Mexico arrests owner of school devastated by 2017 earthquake

Rescuers, firefighters, policemen, soldiers and volunteers searching for survivors in a flattened building in Mexico City on Sept 20, 2017 a day after the strong quake hit central Mexico. PHOTO: AFP

MEXICO CITY (REUTERS) - Mexican police have arrested on manslaughter charges the owner of a Mexico City school that collapsed during a devastating 2017 earthquake, killing 19 children and seven adults, authorities said on Saturday (May 11).

Ernestina Godoy, the attorney general of Mexico City, said officers had apprehended Monica Garcia, owner of the Enrique Rebsamen school, in a restaurant in the capital on Saturday morning after an anonymous tip-off.

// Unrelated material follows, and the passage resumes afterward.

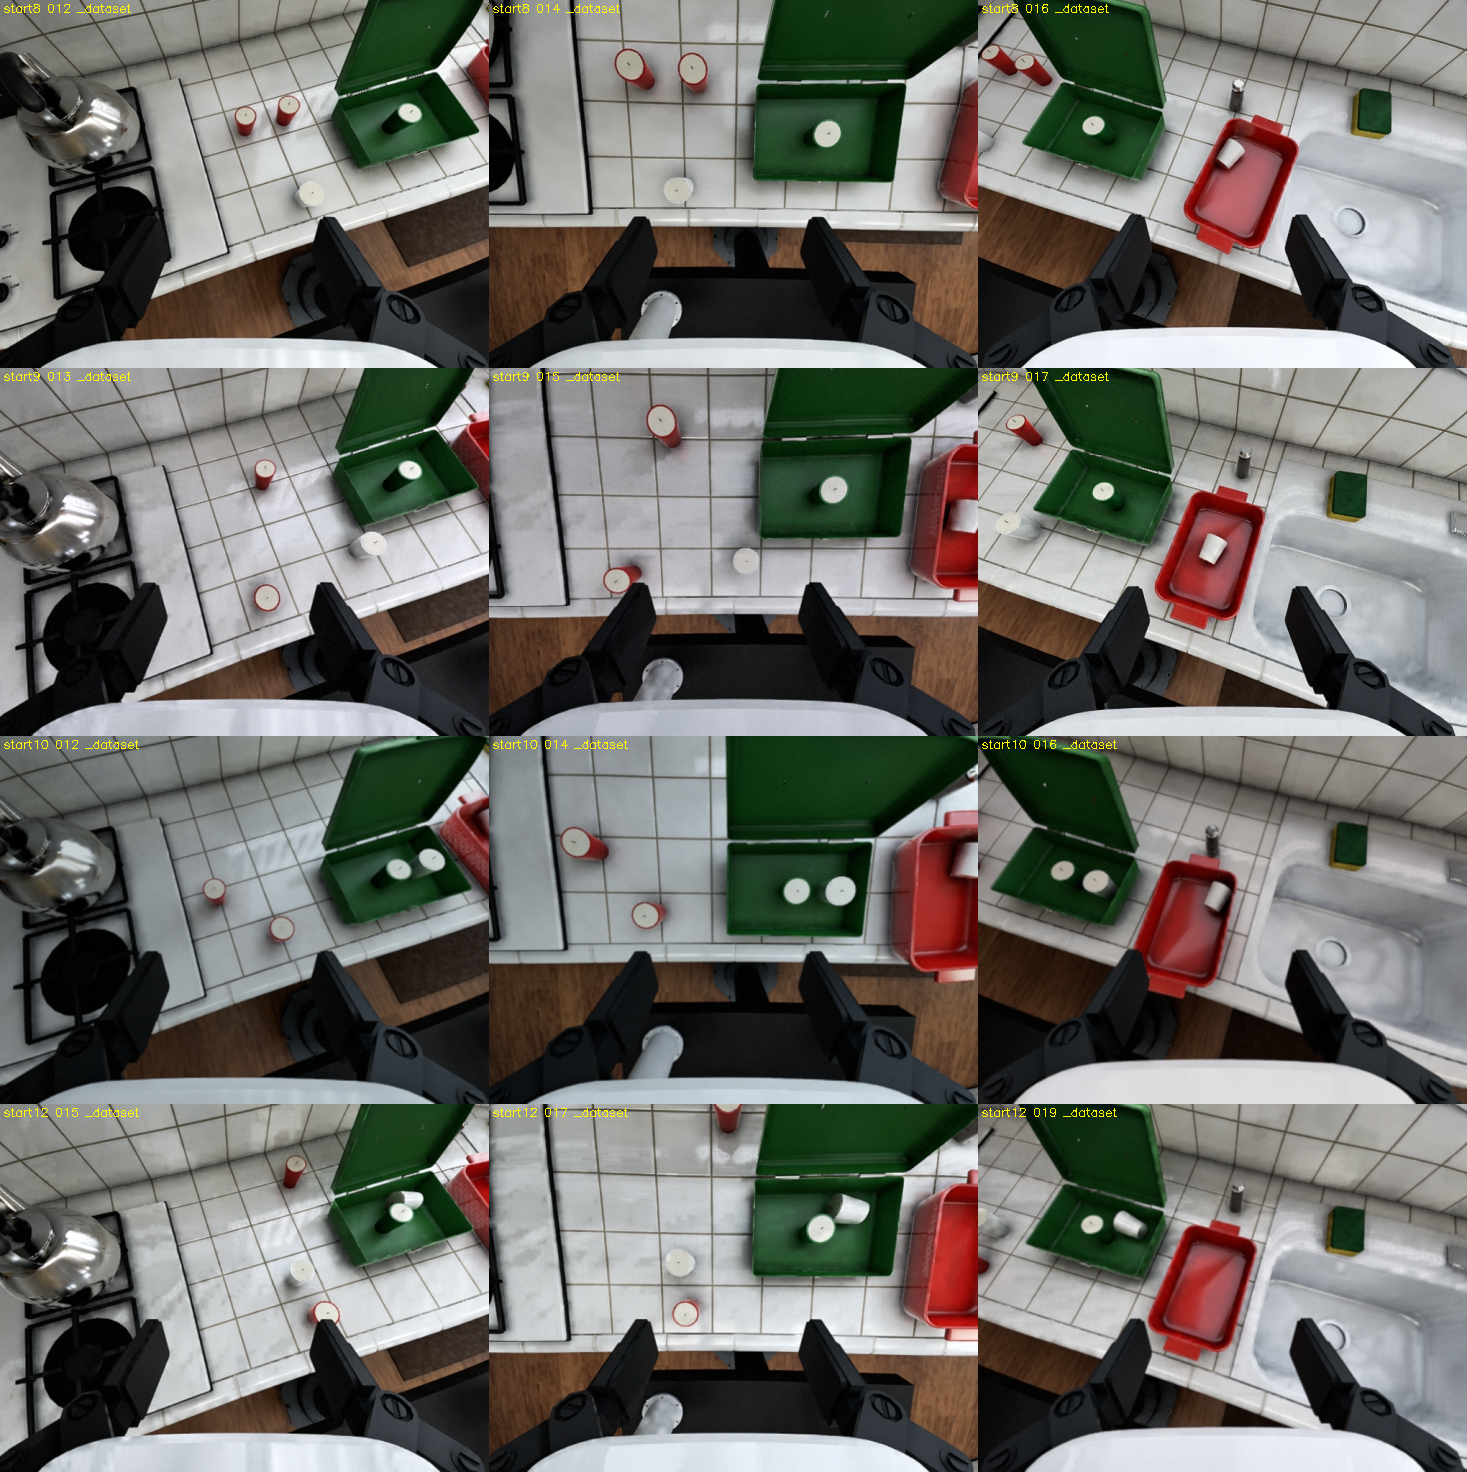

"We arrested her," Godoy told a news conference. "The crime is manslaughter," she said, noting that police searched dozens of houses over several months.

The 7.1 magnitude earthquake that struck central Mexico on Sept 19, 2017 killed 355 people in the capital and the surrounding states. The school tragedy became one of the most powerful symbols of the quake's human cost.

Authorities had issued a reward of 5 million pesos (S$356,720) for information leading to Garcia's capture.

Garcia could not immediately be reached for comment.

Experts and witnesses told Reuters shortly after the quake that the school in southern Mexico City buckled under the weight of floors added over the years with scant steel support.